Circuler sur l’immensité du Baïkal gelé est une expérience incroyable. On nous explique que l’hiver est inhabituellement neigeux, et qu’il n’y a généralement pas du tout de neige sur la glace à cette période de l’année. Les voitures circulent en tout cas sans problème jusqu’à fin mars, sur une glace qui fait entre 70cm et 1m20 d’épaisseur (on nous demande toutefois de ne pas attacher notre ceinture – si jamais le fourgon sombre…).

Baïkal à vélo (les Palois, devriez proposer un jumelage avec Pau à vélo) 

Et tous les soirs ce sont des couleurs différentes qu’offre le Baïkal.

Nous passons une merveilleuse soirée en présence d’Aleksander Arkhincheev, vielliste et chanteur bouriate de passage pour la soirée, qui nous propose quelques morceaux en solo avant d’improviser avec le reste du groupe. J’ai l’occasion de réactiver mon bouriate, que je pratique assez peu, et découvre avec amusement qu’il a enregistré un disque et joue de temps en temps avec le groupe basque Kalakan que j’aime bien écouter aussi.

J4. Il est difficile de suivre tout ce qui se passe pendant cette résidence. Car si nous sommes ensemble la plupart du temps, il y a quelques moments où une ou plusieurs personnes s’éclipsent pour avancer sur leur sous-projet (le cuisinier pour préparer le repas, tel artiste pour s’entraîner ou préparer des matériaux, tel cadreur pour tourner quelques images).
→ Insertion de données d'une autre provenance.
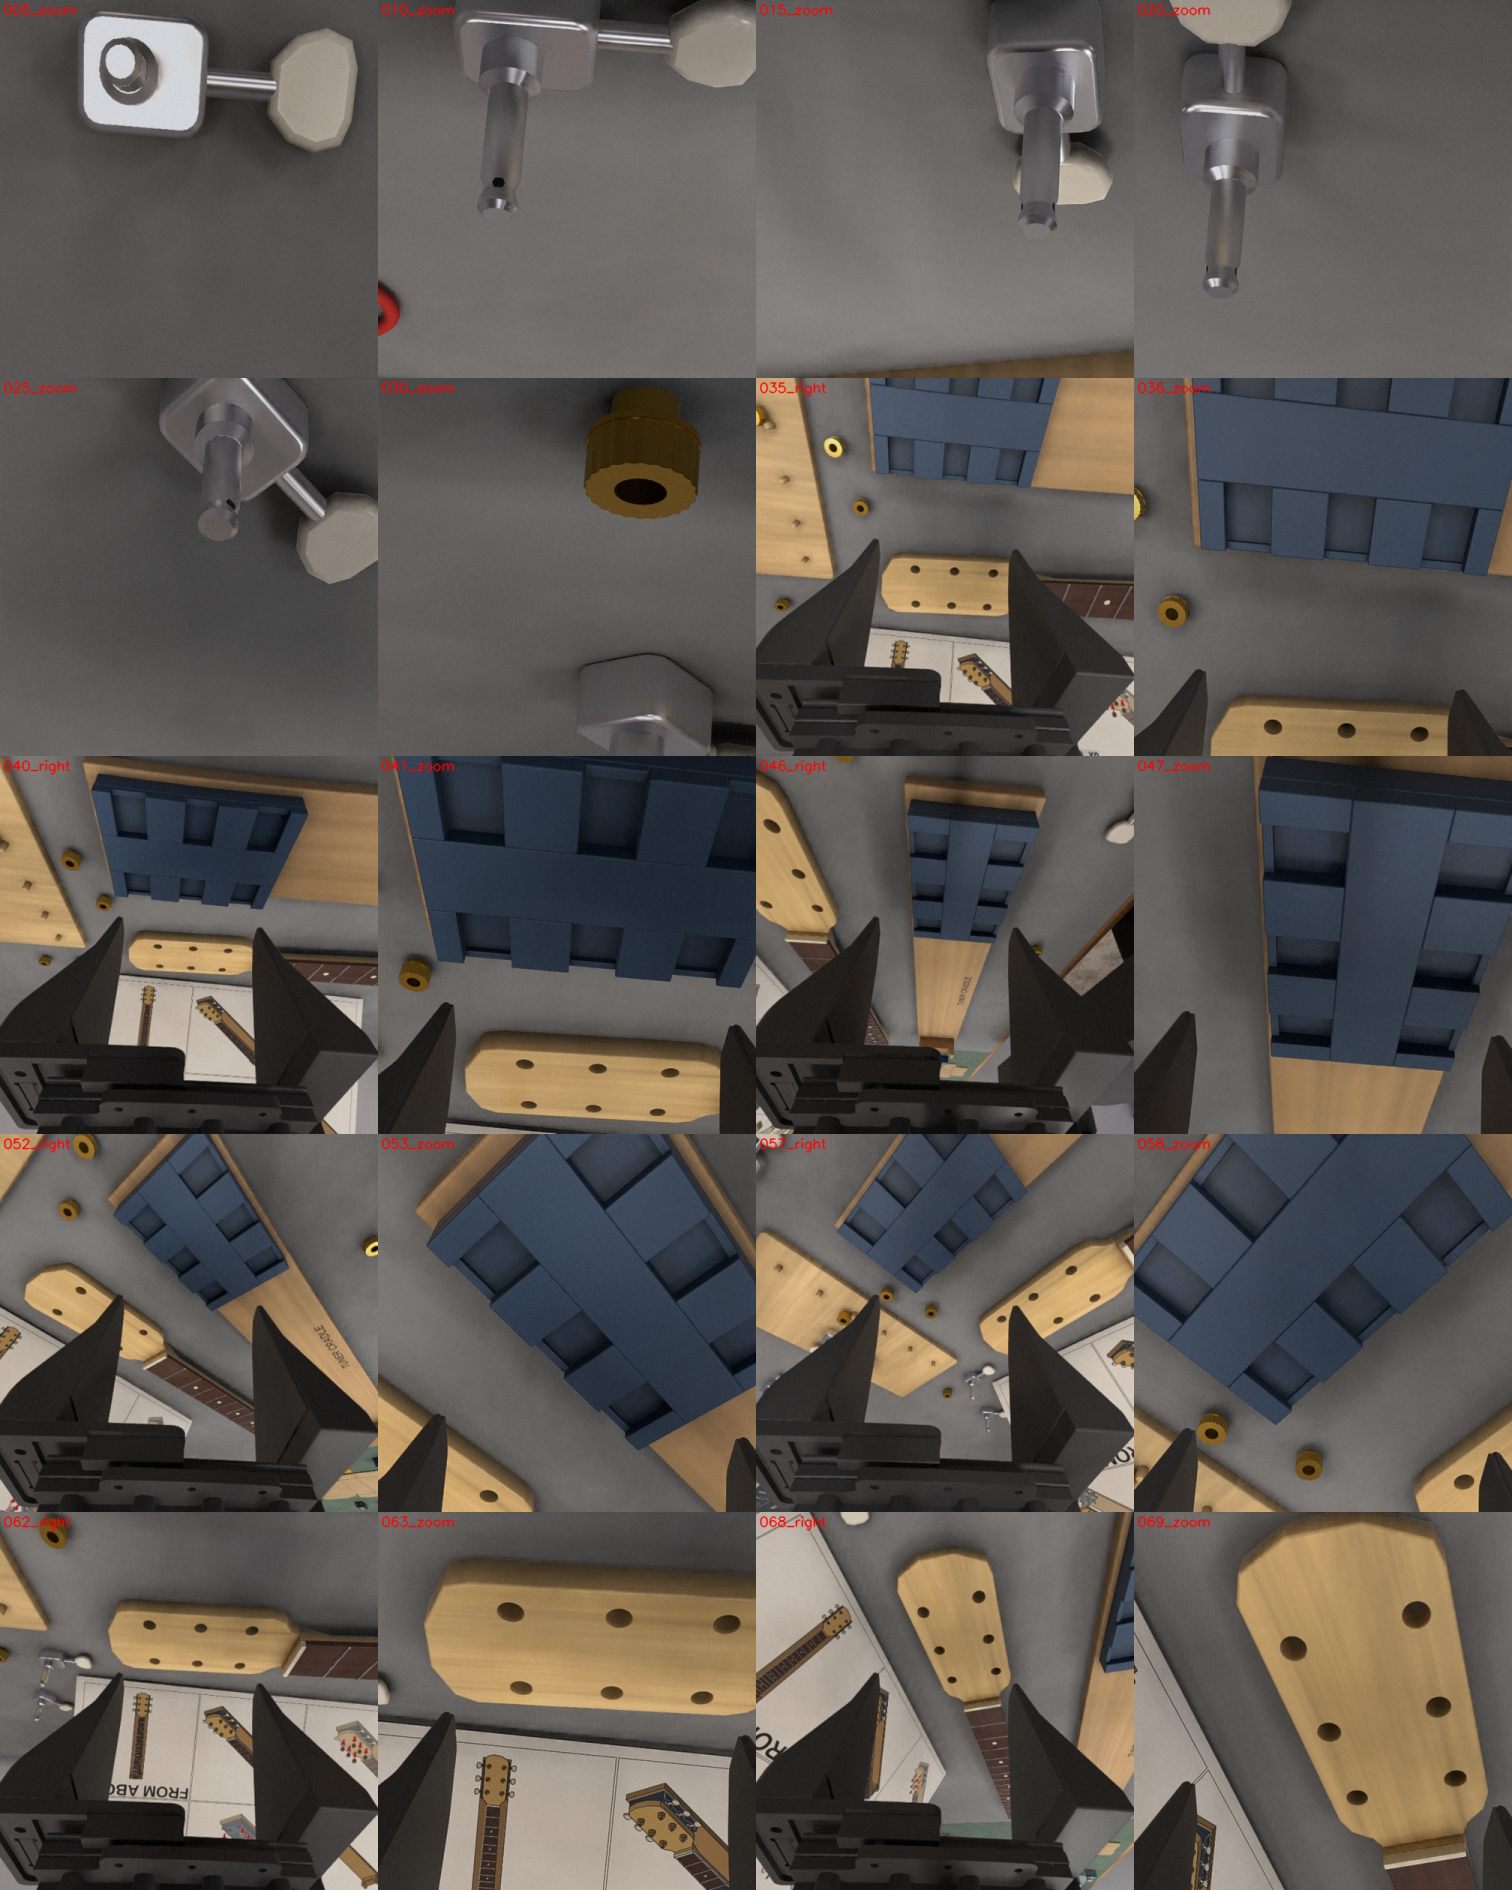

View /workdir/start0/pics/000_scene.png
Notre artiste plasticien Kirill prépare ainsi des blocs de glace pour des sculptures :

Je comprends qu’il prépare une offrande au lieu, en partie inspirée par mon introduction aux relations à l’environnement chez les Bouriates. Je donne une deuxième petite conférence sur le chamanisme chez les Bouriates. Les discussions avec Jean-Claude, le cuisinier, et Laurent, l’artiste mathématicien, me poussent à fouiller dans de vieilles données pour ressortir des images de rituels que j’avais un peu laissé dormir dans mes disques durs (notamment sur des processus de distillation qu’on ne trouve qu’en contexte rituel). C’est avec un tout autre regard que j’ai pu revisionner ces images et que j’ai désormais envie de les exploiter.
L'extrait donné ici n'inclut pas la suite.